Co dla Rockets mogła oznaczać tak dobra postawa w starciu z Thunder ? Oprócz tego, że Houston na dobre przypomniało sobie jak to jest być częścią wielkiej koszykówki, to zawodnicy mogli zapisać się w historii jako jedyny zespół, który ze stanu 0-3 zmienił losy serii i wygrał 4-3. Do tego sztuki tej dokonać na ubiegłorocznych finalistach.

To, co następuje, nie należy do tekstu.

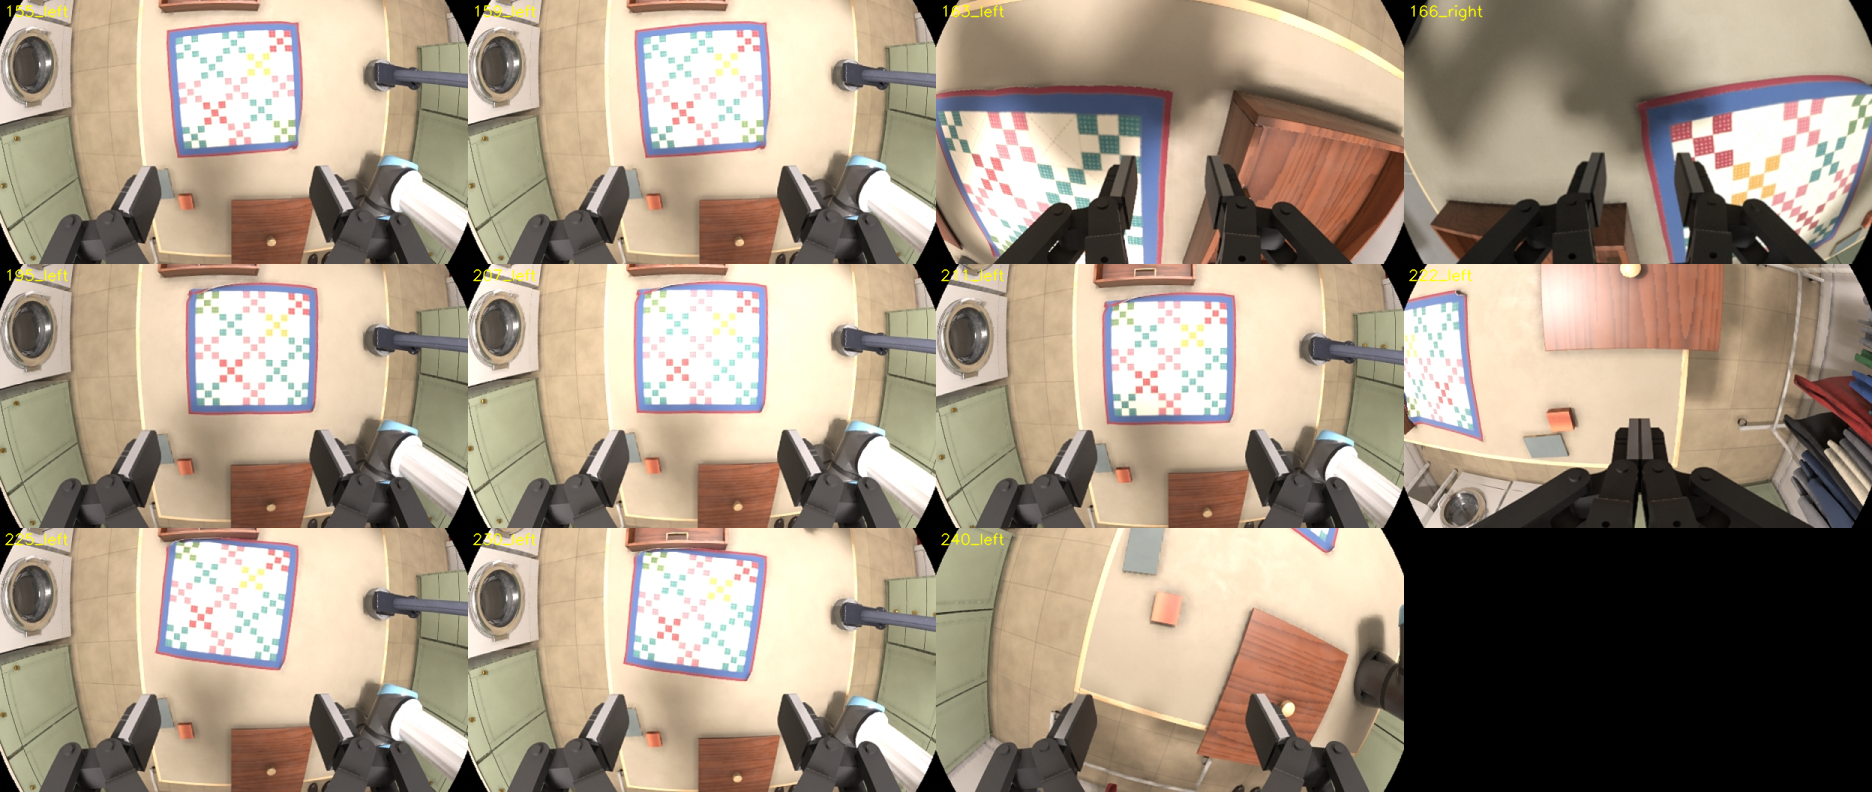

Ta historia byłaby jednak zbyt piękna i zapewne za rok nikt nie będzie pamiętał, że gdyby Rockets poszli za ciosem w 3 kwarcie szóstego spotkania, to czekalibyśmy właśnie na Game 7 i fani Thunder pociliby się za strachu.
Ta seria dała jasny sygnał do reszty ligi, że warto być częścią Rockets, bo w zespole po T-Macu i Yao znowu wróciło życie. O co chodzi? Chociażby o sfrustrowanego Dwighta Howarda, który chyba jednak nie wytrzymał presji gry obok Koby’ego Bryanta i bycia liderem zespołu. W Houston na pewno oczekiwaliby od niego także wielkich rzeczy, ale zawsze w zapasie byłby James Harden. Swoją drogą duet Harden-Howard mógłby sporo namieszać na zachodzie. Pasowałby do gry Rockets, bo jeszcze bardziej zmuszałby rywali do zacieśniania pola gry i otwierałby tym samym wolne pozycje dla strzelców. Oprócz niego na rynku będzie kilku ciekawych zawodników (np. mający dość Atlanty-Josh Smith), a ewentualnie na Omera Asika chętni powinni się znaleźć.
Grizzlies mają ogromną szansę na finał konf. i prawdę mówiąc wolałbym ich tam widzieć zamiast Thunder.Brak Westbrooka otworzyła przed Grizzilies nowe możliwości a osłabiła znacząco Thunder. Seria będzie długa i wyczrpująca.